Neste artigo, eu reúno as principais tendências da Reforma Tributária para 2026, com foco prático e leitura jurídica: o que muda na emissão de documentos fiscais, o papel do Comitê Gestor do IBS, a lógica do split payment, o desenho do cashback, os pontos de atenção em contratos e os riscos de judicialização que tendem a aparecer já no primeiro ano de transição.
Observação: o tema é dinâmico. Em 2026, parte relevante da experiência prática virá de atos conjuntos, notas técnicas e regulamentos que detalham o “como fazer” no dia a dia.
Sumário
Por que 2026 é decisivo na Reforma Tributária
Tendência 1: 2026 como ano-teste (CBS 0,9% e IBS 0,1%) e o que isso significa juridicamente
Tendência 2: explosão de obrigações acessórias e “compliance digital” (NF-e, NFS-e, CT-e e outros)
Tendência 3: governança e poder institucional do Comitê Gestor do IBS (PLP 108/2024)
Tendência 4: split payment como nova infraestrutura de arrecadação (e novos conflitos)
Tendência 5: cashback e políticas de devolução (com LGPD e compliance de dados)
Tendência 6: corrida pela regularização de benefícios e compensações (ICMS)

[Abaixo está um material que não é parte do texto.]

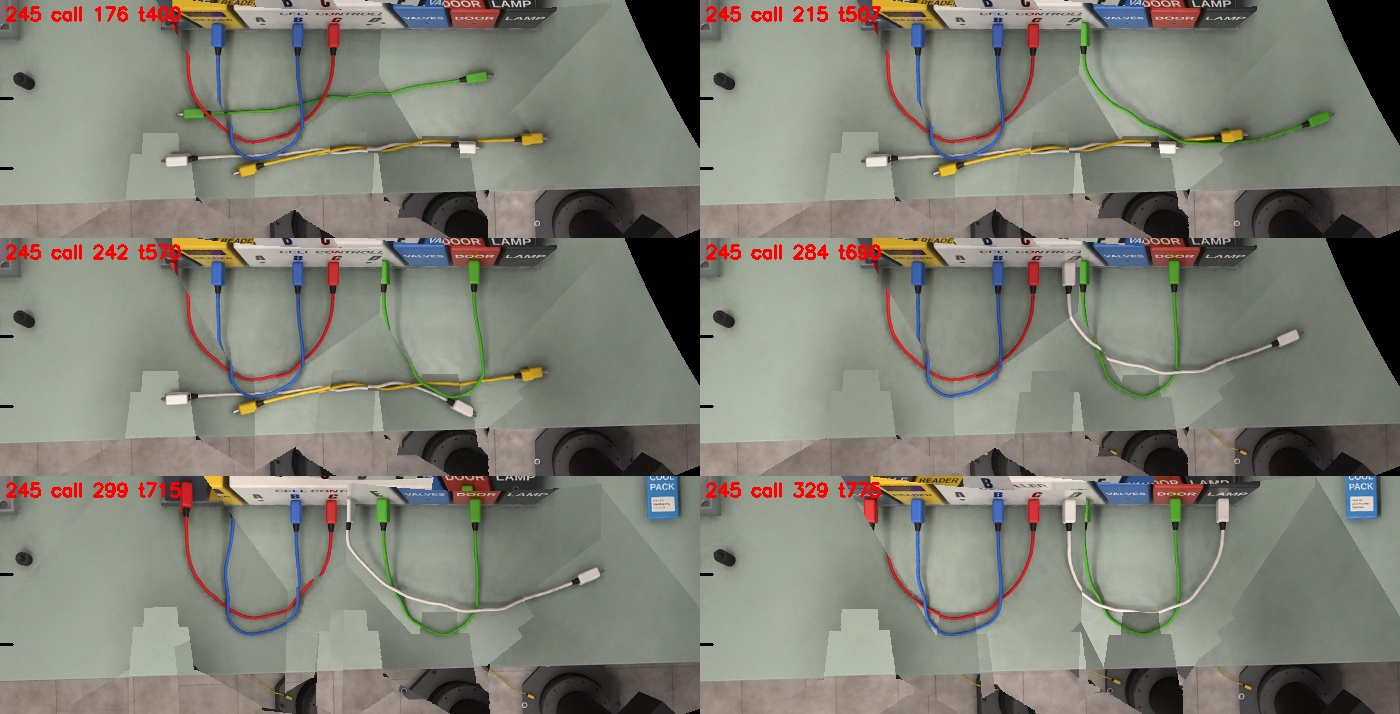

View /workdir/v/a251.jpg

Tendência 7: revisão contratual, precificação e cláusulas tributárias na transição
Tendência 8: contencioso tributário em 2026: onde tendem a nascer as primeiras teses
Checklist 2026 (jurídico + fiscal + TI)
FAQ – perguntas comuns sobre Reforma Tributária em 2026
1) Por que 2026 é decisivo na Reforma Tributária
Em muitos projetos de mudança tributária, o primeiro ano “não arrecadatório” costuma ser subestimado. No caso brasileiro, 2026 tende a ser o oposto: o ano em que a Reforma Tributária começa a existir na prática, porque:
começa a fase de transição com alíquotas-teste para IBS e CBS;
empresas passam a ter que destacar IBS/CBS em documentos fiscais eletrônicos, estruturando dados que alimentarão apuração, fiscalização, creditamento e (no futuro) split payment;
a governança federativa do IBS se torna operacional, com definição e fortalecimento do Comitê Gestor;
o Estado sinaliza uma abordagem educativa, mas com exigências técnicas e jurídicas que já criam riscos de autuação, glosa e litígio, mesmo em ano de testes (especialmente em temas de obrigação acessória, consistência cadastral e rastreabilidade da operação).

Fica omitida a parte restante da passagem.